A particle with charge q1 = +4.4 µC is located atx = 0, and a second particle with charge q2 = −2.3 µC is located at x = 15 cm. Determine the location of a third particle with charge q3 = +3.6 µC such that the netelectric field at x = 25 cm is zero.
To determine the location of the third particle, we need to find the net electric field resulting from the first two particles and set it to zero at x = 25 cm.
First, let's calculate the magnitudes and directions of the electric fields created by each of the particles at x = 25 cm.
1. Electric field created by particle 1:
The electric field created by a point charge is given by the formula:
E₁ = k * |q₁| / r₁²,
Where E₁ is the electric field, k is the Coulomb constant (k = 9 × 10^9 N.m²/C²), |q₁| is the magnitude of charge q₁, and r₁ is the distance from charge q₁ to the location where we want to find the net electric field.
Given that q₁ = +4.4 µC and r₁ = 25 cm = 0.25 m:
E₁ = (9 × 10^9 N.m²/C²) * (4.4 × 10^-6 C) / (0.25 m)²
2. Electric field created by particle 2:
Following the same formula, the electric field created by particle 2 is:
E₂ = k * |q₂| / r₂²,
where q₂ = -2.3 µC and r₂ = 15 cm = 0.15 m:
E₂ = (9 × 10^9 N.m²/C²) * (2.3 × 10^-6 C) / (0.15 m)²
Next, let's add the electric fields together:
E_net = E₁ + E₂
Since we want the net electric field to be zero at x = 25 cm, the equation becomes:
E_net = 0
Plugging in the values, we get:
0 = E₁ + E₂
Solving this equation will give us the location of the third particle where the net electric field is zero.
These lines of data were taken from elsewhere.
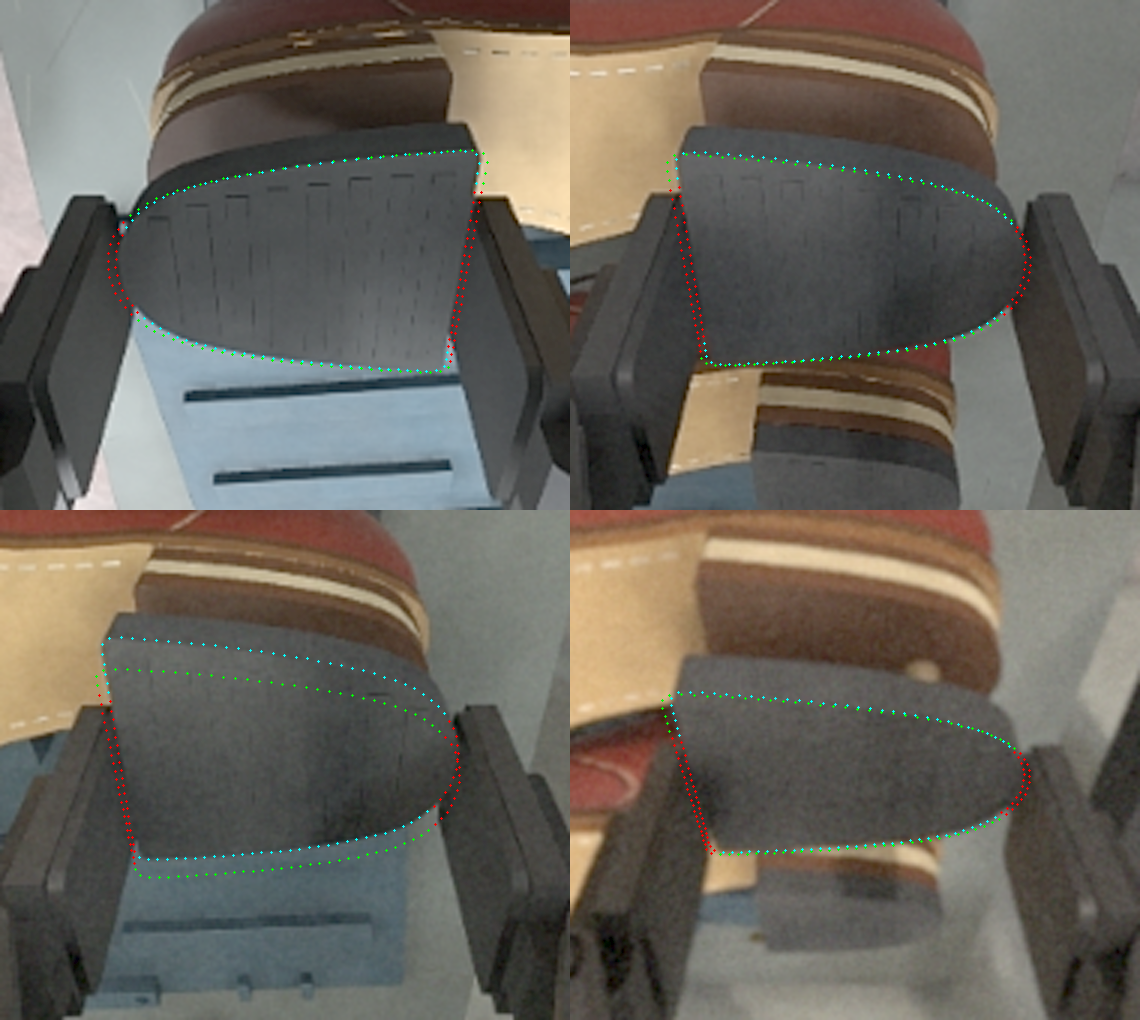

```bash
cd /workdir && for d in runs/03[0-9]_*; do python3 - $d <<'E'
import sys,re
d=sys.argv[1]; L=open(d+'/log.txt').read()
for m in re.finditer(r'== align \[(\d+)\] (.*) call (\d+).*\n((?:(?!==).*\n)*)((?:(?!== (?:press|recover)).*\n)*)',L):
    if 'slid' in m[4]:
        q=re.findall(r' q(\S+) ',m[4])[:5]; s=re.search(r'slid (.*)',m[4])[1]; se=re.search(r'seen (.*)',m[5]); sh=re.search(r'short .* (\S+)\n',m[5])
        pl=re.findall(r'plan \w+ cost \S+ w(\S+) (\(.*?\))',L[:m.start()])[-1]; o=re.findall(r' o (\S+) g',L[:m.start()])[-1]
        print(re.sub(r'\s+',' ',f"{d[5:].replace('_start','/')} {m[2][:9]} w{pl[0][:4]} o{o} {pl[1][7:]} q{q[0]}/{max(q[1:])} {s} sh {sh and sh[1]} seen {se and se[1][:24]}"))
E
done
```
To determine the location of the third particle, we need to find the distance from x = 25 cm where the net electric field is zero.
The net electric field at x = 25 cm will be zero if the electric fields due to the first and second particles at that point cancel each other out. The electric field due to a point charge is given by the equation:
E = k * (q / r^2)
Where E is the electric field, k is the electrostatic constant (k = 8.99 x 10^9 Nm^2/C^2), q is the charge of the particle, and r is the distance from the particle.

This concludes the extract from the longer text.